Die aus Text, Kommentar, Bildteil und wissenschaftlicher Analyse bestehende Edition soll in vier Teilen erscheinen:
1. Die Familienerinnerungen der Hermine Wittgenstein. (abgeschlossen, erscheint am 10. November 2015 bei Haymon)
2. Wissenschaftliche Analyse.
3. Eine Auswahl an Briefen aus vier Generationen.
4. Die Tagebücher von Karl und Hermine Wittgenstein sowie von Margaret Wittgenstein/Stonborough.

Hochzeit Familie Wittgenstein

 Silberhochzeit von Karl und Leopoldine Wittgenstein.

Ad. 2: Wissenschaftliche Analyse:
Nach Erscheinen der Familienerinnerungen soll als nächster Band die unter dem Titel Ethos und Kultur der Familie Wittgenstein stehende wissenschaftliche Analyse sein:
Diese kann als eine Fortsetzung eines von Cecilia Sjögren angestrebten Projekts gesehen werden, dessen Ausarbeitung durch ihren frühen Tod nicht weiter verfolgt werden konnte.

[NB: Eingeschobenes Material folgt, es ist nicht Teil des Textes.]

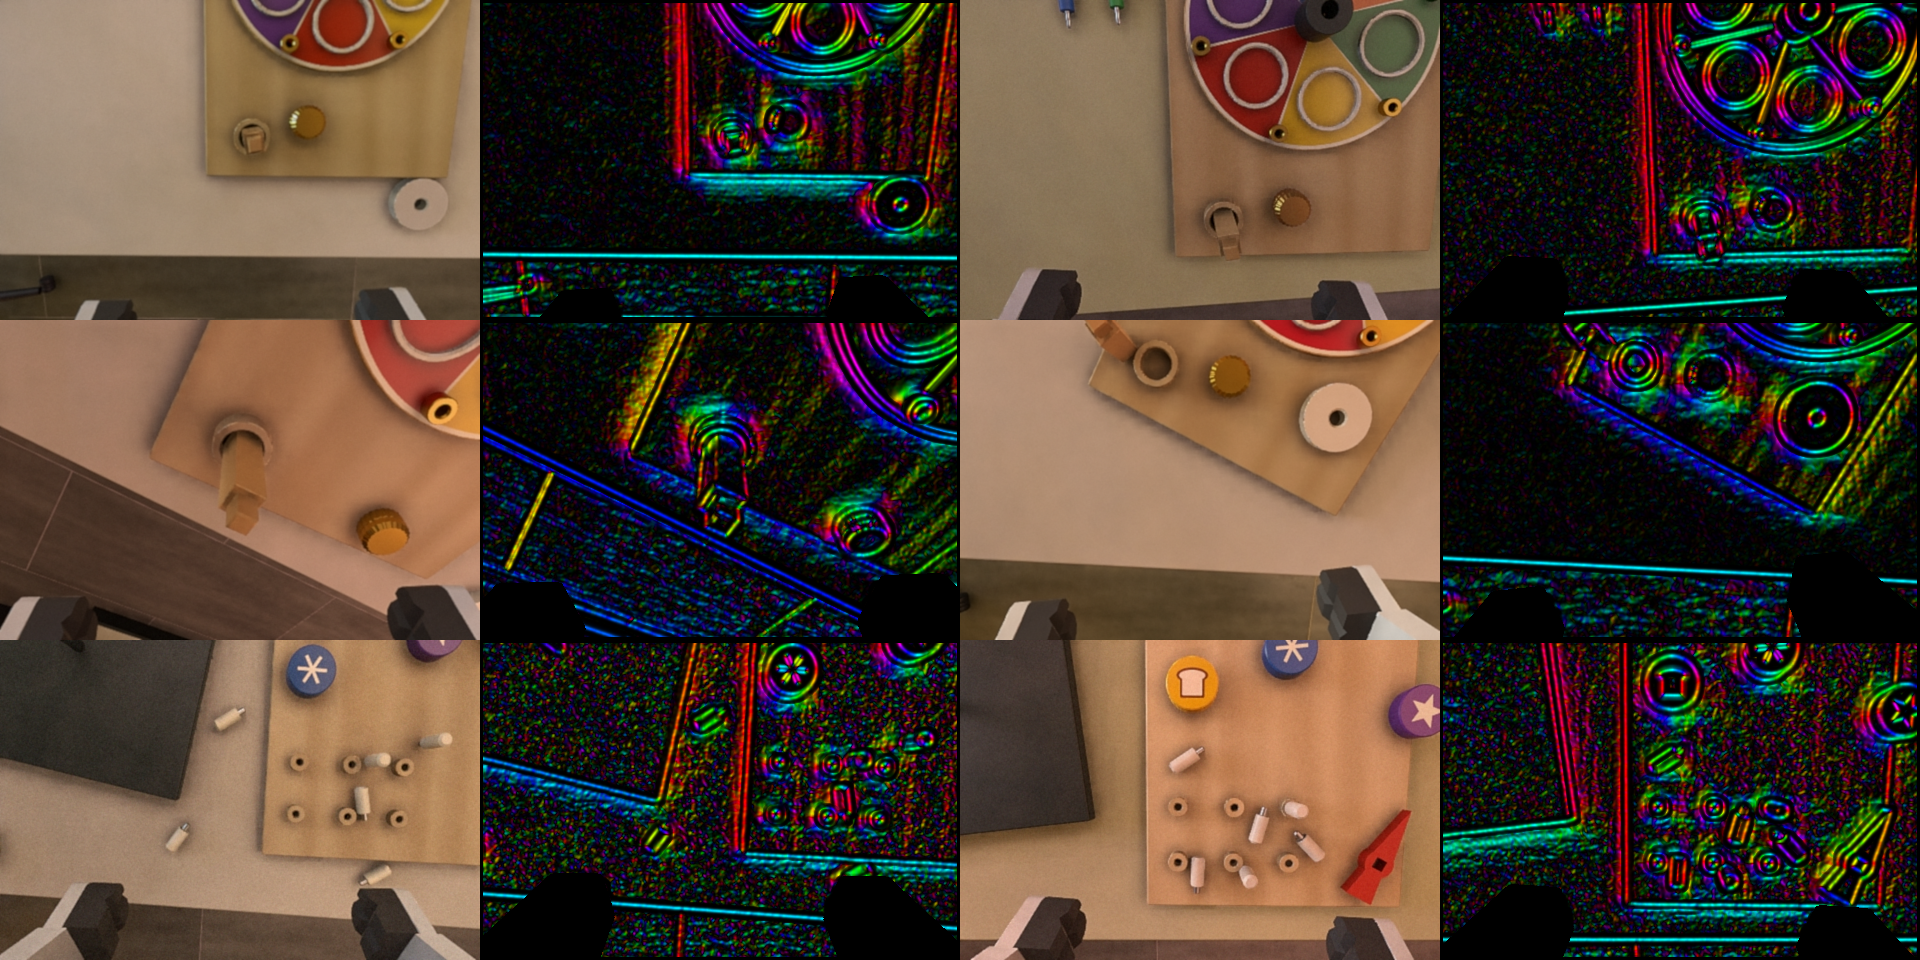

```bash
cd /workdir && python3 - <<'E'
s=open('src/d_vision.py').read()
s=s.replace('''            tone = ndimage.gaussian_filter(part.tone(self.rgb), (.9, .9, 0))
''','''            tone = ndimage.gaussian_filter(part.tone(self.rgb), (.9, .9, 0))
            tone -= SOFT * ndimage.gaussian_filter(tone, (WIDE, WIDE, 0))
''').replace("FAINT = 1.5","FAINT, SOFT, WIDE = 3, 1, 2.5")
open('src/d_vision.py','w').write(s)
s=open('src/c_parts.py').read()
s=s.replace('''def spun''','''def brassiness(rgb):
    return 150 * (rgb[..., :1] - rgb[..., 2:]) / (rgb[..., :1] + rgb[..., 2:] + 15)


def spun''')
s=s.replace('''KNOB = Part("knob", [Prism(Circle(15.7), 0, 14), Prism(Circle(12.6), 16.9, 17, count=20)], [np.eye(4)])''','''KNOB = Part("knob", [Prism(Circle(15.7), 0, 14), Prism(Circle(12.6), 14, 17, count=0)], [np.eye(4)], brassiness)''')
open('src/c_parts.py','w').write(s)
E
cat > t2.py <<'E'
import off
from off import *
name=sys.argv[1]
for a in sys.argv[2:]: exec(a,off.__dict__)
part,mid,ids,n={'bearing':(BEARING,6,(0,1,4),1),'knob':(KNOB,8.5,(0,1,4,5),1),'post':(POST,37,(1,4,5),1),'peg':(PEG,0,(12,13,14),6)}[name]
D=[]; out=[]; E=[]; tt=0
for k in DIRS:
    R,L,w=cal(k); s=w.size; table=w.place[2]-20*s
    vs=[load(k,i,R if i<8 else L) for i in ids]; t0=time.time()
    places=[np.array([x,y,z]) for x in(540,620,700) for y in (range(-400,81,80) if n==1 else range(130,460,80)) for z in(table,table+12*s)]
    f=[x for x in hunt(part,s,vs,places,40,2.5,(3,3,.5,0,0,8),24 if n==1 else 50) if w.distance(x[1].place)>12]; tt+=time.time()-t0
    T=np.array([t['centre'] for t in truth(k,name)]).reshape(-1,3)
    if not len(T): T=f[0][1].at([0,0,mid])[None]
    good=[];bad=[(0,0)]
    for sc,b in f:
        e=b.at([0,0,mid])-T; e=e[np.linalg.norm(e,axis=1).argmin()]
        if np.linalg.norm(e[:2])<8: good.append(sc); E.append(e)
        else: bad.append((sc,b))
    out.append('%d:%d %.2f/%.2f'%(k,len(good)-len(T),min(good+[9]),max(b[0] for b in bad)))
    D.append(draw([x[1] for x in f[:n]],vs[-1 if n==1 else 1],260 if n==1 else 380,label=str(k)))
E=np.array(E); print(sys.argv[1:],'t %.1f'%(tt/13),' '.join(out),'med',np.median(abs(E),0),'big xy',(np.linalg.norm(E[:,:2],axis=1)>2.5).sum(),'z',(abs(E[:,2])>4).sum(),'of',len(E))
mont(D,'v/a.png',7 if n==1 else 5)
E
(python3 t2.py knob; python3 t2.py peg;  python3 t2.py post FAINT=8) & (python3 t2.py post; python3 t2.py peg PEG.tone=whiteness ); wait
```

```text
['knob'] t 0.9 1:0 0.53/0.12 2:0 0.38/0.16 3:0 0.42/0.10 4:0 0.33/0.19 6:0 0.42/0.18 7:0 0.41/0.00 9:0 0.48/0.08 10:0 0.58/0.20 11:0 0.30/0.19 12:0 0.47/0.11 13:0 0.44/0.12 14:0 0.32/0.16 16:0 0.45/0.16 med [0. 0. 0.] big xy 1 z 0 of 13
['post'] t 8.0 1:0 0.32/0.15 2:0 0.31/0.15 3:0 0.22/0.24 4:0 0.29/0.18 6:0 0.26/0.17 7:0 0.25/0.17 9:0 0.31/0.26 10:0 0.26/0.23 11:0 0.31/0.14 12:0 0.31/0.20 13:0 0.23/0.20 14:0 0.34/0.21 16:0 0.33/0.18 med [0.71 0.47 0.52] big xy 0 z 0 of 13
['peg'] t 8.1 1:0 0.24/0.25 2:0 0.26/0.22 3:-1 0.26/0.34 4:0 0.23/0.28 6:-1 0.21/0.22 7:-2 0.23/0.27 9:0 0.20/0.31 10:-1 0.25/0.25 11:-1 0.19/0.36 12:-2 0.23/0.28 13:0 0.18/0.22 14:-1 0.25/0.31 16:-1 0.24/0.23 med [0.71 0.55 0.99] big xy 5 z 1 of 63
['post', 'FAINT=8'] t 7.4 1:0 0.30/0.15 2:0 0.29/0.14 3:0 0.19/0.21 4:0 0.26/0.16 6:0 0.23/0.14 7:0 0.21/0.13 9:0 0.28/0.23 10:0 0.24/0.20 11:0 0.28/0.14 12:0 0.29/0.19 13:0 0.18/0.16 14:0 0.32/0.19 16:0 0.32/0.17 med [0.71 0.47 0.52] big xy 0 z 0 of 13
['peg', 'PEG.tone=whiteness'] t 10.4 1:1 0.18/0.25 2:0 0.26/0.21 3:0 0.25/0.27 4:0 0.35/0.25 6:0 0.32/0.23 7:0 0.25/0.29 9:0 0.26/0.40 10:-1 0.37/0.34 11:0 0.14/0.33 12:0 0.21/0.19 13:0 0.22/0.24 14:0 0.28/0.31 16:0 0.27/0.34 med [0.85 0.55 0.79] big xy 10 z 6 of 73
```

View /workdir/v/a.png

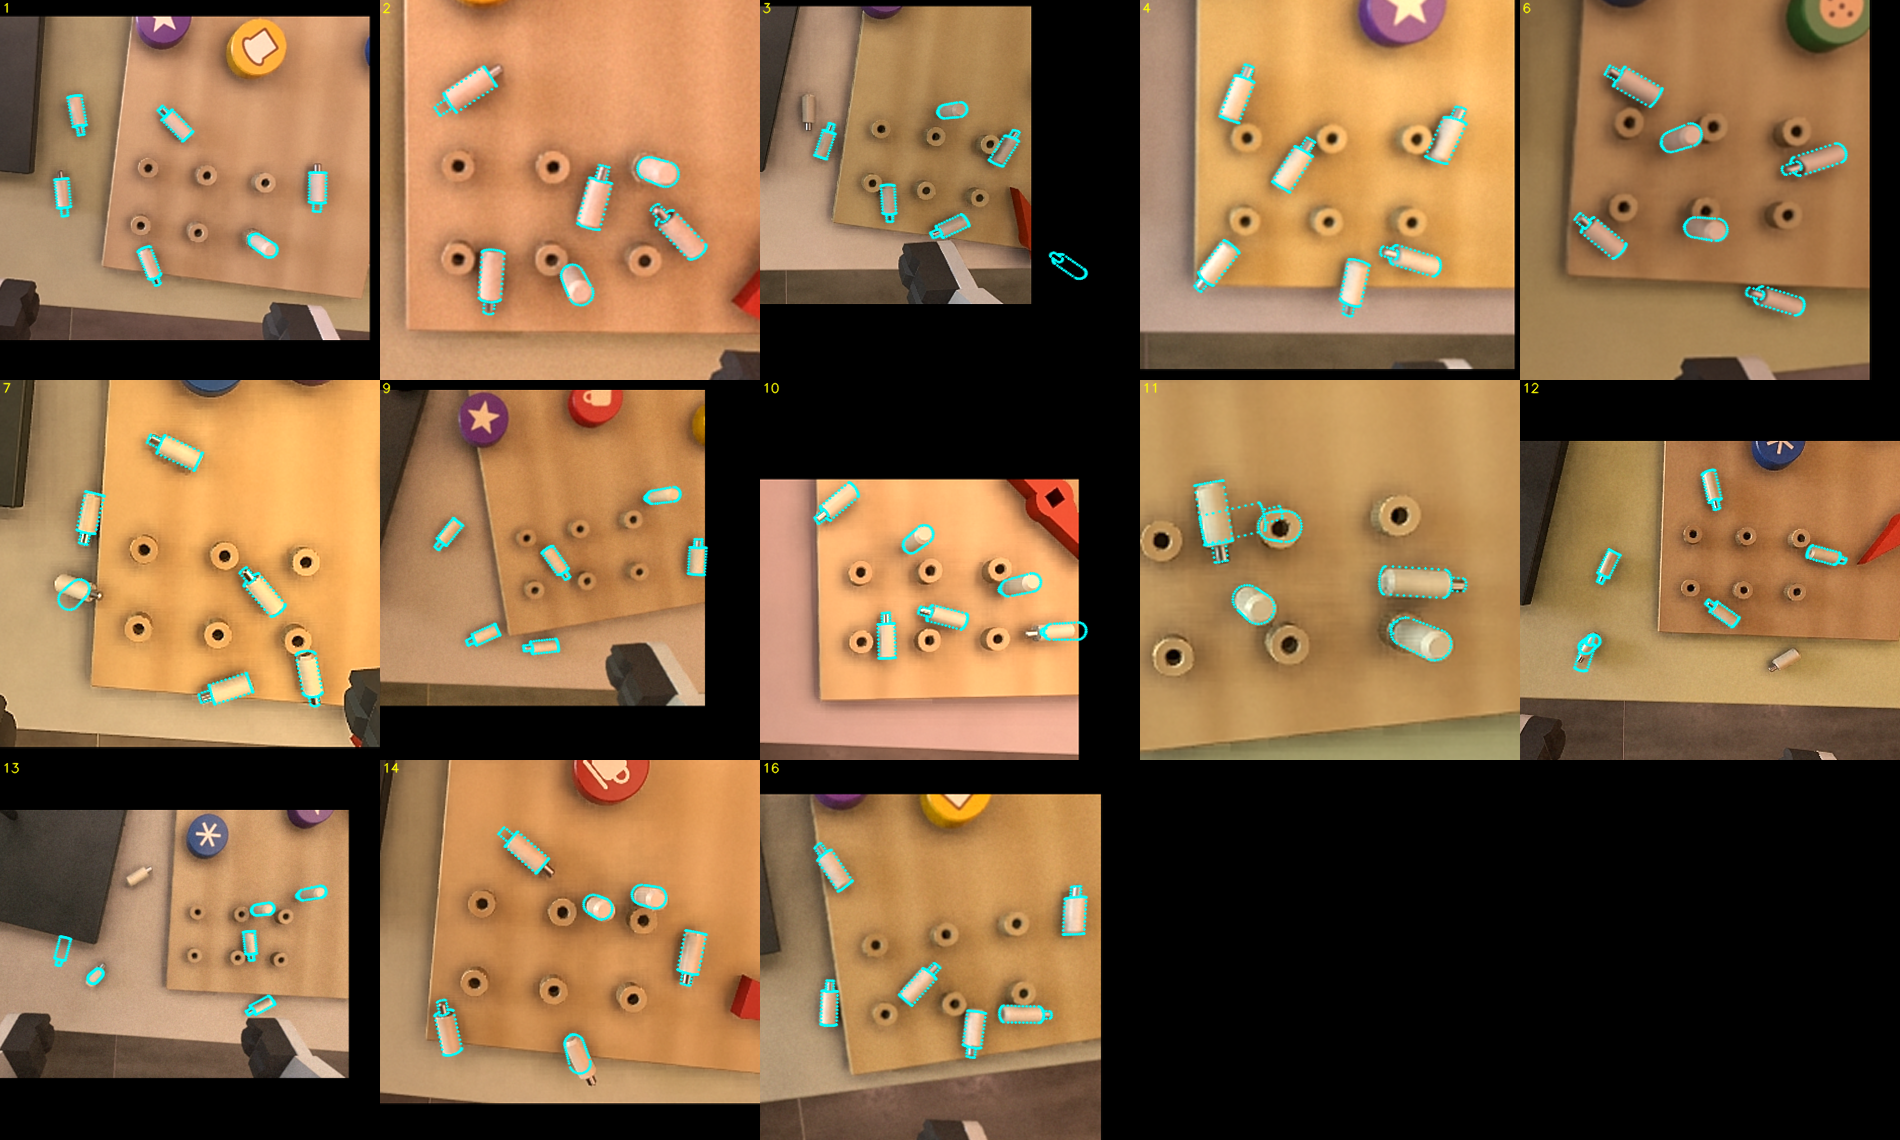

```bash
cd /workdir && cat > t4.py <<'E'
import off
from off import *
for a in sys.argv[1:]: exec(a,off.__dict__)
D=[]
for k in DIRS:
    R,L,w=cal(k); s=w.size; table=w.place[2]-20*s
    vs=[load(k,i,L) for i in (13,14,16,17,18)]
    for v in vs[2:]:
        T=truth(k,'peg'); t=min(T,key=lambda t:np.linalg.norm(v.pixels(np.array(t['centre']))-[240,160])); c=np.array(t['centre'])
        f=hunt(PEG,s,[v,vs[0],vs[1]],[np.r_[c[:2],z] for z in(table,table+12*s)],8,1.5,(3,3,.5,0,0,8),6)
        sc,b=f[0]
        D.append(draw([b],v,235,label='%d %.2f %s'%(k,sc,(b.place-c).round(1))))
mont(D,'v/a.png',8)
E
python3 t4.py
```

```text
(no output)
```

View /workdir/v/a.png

Allerdings legte Cecilia Sjögren eine Sammlung von Fotos, Briefen und Texten der Familie Wittgenstein an, die als Grundlage für weitere Forschungen über die sozio-kulturellen Beziehungen der Familie (deren maßgebliche Förderungen von Kunst und Wissenschaft wie z.B. der Wiener Secession und Wiener Werkstätte, der Akademie der Wissenschaften sowie der Schaffung von Krankenhäusern) herangezogen werden können.
Dazu kommen die oben erwähnten, nunmehr im Forschungsinstitut Brenner-Archiv befindlichen  Materialien aus dem Nachlass Margaret Stonborough/Wittgenstein hinzu. Aus diesem Bestand sollen Querverbindungen zu weiteren Briefen der Familie Wittgenstein sowie zu Ludwig Wittgensteins philosophischem Nachlass die im Zentrum des Projekts stehenden Aspekte des geistig-kulturellen Erbes beleuchten und dabei neue Erkenntnisse in ethischer und ästhetischer Hinsicht gewonnen werden.

 
Projektleitung und Projektbearbeiterin: Dr. Ilse Somavilla
Kooperationspartner: Pierre Stonborough, Wien.
Finanzierung: Der erste Teil – Hermine Wittgensteins Familienerinnerungen – wurde für ein Jahr von Nachkommen der Familie Wittgenstein finanziert.